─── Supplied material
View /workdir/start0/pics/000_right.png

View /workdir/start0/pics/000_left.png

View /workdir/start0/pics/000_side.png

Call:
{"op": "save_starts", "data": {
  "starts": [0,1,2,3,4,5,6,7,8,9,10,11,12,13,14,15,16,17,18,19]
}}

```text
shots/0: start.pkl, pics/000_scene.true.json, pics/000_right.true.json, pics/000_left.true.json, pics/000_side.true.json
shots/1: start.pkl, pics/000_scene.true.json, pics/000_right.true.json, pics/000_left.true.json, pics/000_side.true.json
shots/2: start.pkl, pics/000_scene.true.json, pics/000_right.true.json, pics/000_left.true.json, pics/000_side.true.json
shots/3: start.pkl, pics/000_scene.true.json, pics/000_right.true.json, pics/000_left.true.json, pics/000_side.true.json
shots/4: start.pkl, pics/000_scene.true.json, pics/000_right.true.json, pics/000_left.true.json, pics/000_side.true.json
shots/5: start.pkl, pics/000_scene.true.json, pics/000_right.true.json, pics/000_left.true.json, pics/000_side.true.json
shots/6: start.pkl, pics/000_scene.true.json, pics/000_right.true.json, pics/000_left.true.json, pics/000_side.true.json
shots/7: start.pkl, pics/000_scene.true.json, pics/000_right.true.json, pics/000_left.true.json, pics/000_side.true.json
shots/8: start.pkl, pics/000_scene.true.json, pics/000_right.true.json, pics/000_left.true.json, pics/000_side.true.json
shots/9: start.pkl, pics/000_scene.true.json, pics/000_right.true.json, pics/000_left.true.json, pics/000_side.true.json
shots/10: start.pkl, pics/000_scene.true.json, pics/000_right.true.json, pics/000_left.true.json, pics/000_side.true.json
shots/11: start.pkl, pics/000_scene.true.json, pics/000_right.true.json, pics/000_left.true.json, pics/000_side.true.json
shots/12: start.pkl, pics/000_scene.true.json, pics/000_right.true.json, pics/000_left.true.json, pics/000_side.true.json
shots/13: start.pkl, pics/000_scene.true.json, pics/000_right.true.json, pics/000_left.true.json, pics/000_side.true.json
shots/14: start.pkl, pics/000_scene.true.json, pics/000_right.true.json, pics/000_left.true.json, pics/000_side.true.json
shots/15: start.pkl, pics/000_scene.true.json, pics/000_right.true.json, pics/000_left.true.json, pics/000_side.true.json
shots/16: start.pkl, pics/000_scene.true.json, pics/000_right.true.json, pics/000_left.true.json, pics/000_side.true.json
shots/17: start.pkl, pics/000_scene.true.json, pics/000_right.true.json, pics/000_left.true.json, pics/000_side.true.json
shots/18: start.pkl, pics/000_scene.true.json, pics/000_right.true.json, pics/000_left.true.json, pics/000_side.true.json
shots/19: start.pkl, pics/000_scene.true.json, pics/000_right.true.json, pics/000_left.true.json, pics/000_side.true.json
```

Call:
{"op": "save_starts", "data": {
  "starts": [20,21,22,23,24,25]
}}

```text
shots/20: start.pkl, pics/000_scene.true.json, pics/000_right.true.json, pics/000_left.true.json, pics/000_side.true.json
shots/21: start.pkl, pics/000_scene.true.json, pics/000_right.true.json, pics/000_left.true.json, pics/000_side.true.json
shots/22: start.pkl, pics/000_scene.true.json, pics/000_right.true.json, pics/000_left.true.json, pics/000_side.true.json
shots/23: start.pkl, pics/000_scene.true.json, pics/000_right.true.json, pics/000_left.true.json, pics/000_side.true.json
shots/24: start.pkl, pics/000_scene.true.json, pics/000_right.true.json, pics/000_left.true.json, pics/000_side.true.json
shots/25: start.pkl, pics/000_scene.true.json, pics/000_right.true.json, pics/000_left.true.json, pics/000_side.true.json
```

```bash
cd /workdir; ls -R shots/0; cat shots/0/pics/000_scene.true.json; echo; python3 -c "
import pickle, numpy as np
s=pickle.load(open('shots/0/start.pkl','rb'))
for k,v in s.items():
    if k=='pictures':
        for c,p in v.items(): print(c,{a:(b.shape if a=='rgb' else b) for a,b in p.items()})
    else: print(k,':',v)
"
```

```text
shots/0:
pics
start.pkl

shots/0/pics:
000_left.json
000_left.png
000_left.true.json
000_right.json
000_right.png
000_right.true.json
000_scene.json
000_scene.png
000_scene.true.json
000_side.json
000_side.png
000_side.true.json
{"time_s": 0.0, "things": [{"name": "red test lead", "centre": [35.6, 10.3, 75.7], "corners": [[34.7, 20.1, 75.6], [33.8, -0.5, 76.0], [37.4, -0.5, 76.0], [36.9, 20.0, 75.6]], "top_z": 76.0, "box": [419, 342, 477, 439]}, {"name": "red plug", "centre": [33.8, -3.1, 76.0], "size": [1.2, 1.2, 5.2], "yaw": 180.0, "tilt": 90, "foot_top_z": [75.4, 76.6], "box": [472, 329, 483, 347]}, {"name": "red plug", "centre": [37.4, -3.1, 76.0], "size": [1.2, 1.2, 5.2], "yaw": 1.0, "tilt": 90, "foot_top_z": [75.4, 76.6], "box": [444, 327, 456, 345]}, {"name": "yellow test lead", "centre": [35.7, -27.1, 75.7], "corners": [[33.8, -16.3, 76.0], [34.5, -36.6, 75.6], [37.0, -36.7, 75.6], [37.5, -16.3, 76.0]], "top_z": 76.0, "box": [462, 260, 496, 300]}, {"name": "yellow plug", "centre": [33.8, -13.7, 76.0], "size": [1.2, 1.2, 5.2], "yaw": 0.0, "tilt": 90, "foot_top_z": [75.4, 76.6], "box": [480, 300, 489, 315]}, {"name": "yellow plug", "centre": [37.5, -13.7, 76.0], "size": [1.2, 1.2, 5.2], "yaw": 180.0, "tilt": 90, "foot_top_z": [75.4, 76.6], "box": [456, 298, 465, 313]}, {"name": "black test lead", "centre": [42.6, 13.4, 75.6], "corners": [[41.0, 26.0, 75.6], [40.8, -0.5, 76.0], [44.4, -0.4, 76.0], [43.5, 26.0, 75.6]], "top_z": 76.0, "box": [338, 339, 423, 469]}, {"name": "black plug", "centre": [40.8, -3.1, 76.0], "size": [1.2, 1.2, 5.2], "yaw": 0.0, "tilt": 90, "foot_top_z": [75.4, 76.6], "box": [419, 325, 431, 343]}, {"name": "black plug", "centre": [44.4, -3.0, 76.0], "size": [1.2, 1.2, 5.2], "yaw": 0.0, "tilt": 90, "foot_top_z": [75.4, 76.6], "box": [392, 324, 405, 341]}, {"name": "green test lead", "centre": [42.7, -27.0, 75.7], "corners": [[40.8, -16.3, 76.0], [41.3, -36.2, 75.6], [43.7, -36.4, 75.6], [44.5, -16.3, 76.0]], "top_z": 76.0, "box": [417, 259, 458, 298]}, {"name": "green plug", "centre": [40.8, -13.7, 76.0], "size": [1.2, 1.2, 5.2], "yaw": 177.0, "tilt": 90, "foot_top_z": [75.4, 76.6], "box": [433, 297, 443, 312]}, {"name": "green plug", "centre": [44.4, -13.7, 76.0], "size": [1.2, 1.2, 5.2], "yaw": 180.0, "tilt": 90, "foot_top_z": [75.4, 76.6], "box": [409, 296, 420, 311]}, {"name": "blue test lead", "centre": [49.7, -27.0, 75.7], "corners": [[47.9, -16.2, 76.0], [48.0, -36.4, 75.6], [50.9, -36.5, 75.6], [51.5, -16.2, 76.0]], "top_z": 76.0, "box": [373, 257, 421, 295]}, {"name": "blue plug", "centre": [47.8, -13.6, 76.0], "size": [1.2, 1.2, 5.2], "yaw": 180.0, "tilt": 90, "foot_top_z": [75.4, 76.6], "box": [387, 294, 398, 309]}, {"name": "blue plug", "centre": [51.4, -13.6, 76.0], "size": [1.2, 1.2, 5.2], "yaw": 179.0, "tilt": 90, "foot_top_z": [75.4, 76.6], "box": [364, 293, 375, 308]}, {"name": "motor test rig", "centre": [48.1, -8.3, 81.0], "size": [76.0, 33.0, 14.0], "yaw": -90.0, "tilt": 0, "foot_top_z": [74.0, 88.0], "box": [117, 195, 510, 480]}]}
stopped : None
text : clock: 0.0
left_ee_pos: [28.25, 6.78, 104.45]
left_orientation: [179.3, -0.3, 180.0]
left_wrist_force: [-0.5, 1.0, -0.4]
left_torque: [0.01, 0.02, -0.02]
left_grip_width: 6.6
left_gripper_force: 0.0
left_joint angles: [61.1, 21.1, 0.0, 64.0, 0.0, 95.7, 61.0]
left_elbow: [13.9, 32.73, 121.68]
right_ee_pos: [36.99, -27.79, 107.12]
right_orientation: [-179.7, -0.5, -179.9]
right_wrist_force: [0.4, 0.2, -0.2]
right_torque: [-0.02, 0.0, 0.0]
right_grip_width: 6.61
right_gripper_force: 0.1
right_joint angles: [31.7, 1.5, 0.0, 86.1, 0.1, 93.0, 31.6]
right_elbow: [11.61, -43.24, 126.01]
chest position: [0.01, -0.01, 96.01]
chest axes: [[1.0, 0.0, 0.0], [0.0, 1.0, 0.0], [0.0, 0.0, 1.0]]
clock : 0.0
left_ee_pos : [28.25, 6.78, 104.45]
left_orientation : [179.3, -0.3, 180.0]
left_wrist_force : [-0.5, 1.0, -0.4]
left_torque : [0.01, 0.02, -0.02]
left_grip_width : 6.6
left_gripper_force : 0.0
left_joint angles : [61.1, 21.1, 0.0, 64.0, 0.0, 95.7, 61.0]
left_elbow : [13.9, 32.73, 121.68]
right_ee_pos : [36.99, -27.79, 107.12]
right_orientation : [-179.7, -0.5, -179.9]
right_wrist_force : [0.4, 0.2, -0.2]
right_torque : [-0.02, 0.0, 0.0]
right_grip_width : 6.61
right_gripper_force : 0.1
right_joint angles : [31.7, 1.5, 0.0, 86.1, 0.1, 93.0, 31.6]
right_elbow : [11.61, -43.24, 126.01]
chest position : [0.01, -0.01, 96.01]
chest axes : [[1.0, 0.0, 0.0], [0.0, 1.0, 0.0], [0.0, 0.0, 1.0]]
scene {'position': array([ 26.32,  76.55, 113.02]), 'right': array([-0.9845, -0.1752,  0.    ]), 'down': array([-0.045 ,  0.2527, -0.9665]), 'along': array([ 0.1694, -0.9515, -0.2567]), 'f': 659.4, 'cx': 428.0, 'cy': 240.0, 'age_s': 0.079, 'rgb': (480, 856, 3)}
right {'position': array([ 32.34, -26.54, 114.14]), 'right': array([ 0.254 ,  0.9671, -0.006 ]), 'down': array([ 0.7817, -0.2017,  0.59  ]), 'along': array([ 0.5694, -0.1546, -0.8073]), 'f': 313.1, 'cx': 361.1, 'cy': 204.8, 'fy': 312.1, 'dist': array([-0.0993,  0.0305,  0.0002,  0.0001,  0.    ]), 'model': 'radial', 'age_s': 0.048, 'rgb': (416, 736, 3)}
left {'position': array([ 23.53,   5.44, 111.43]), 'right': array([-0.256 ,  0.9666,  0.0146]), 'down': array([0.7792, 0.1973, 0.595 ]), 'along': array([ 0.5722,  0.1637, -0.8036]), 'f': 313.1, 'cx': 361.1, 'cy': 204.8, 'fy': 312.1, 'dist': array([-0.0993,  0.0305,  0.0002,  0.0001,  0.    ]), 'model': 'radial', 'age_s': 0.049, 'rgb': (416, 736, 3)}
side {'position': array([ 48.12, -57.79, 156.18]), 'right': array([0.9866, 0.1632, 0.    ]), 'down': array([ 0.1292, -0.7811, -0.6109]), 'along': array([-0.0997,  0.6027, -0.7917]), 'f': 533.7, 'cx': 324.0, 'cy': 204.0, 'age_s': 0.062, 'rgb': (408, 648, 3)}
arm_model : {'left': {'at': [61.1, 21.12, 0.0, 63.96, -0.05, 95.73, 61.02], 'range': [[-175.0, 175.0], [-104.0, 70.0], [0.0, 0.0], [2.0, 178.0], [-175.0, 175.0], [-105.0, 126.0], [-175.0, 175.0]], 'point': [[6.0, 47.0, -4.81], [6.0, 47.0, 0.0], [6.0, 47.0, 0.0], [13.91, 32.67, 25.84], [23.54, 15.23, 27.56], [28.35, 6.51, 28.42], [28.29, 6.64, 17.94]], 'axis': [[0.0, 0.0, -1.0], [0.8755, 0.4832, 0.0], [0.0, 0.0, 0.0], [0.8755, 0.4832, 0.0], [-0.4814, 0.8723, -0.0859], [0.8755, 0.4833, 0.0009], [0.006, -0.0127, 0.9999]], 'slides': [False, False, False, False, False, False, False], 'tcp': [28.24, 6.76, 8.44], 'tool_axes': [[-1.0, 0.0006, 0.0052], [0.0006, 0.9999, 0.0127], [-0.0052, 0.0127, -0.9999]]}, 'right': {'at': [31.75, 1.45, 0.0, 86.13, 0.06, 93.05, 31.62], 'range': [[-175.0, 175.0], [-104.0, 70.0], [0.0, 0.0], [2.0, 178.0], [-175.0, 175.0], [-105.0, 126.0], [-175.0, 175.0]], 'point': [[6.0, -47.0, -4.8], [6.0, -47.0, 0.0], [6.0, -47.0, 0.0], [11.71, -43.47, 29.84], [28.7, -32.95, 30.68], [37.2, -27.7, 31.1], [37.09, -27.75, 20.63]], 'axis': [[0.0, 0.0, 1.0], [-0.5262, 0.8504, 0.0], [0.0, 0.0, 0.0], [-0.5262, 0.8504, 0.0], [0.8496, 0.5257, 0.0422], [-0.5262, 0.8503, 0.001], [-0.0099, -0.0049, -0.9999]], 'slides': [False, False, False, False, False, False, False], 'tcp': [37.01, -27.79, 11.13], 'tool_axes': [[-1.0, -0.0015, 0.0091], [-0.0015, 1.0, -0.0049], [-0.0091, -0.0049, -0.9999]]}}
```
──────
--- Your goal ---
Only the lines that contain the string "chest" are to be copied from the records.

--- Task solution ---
chest position: [0.01, -0.01, 96.01]
chest axes: [[1.0, 0.0, 0.0], [0.0, 1.0, 0.0], [0.0, 0.0, 1.0]]
chest position : [0.01, -0.01, 96.01]
chest axes : [[1.0, 0.0, 0.0], [0.0, 1.0, 0.0], [0.0, 0.0, 1.0]]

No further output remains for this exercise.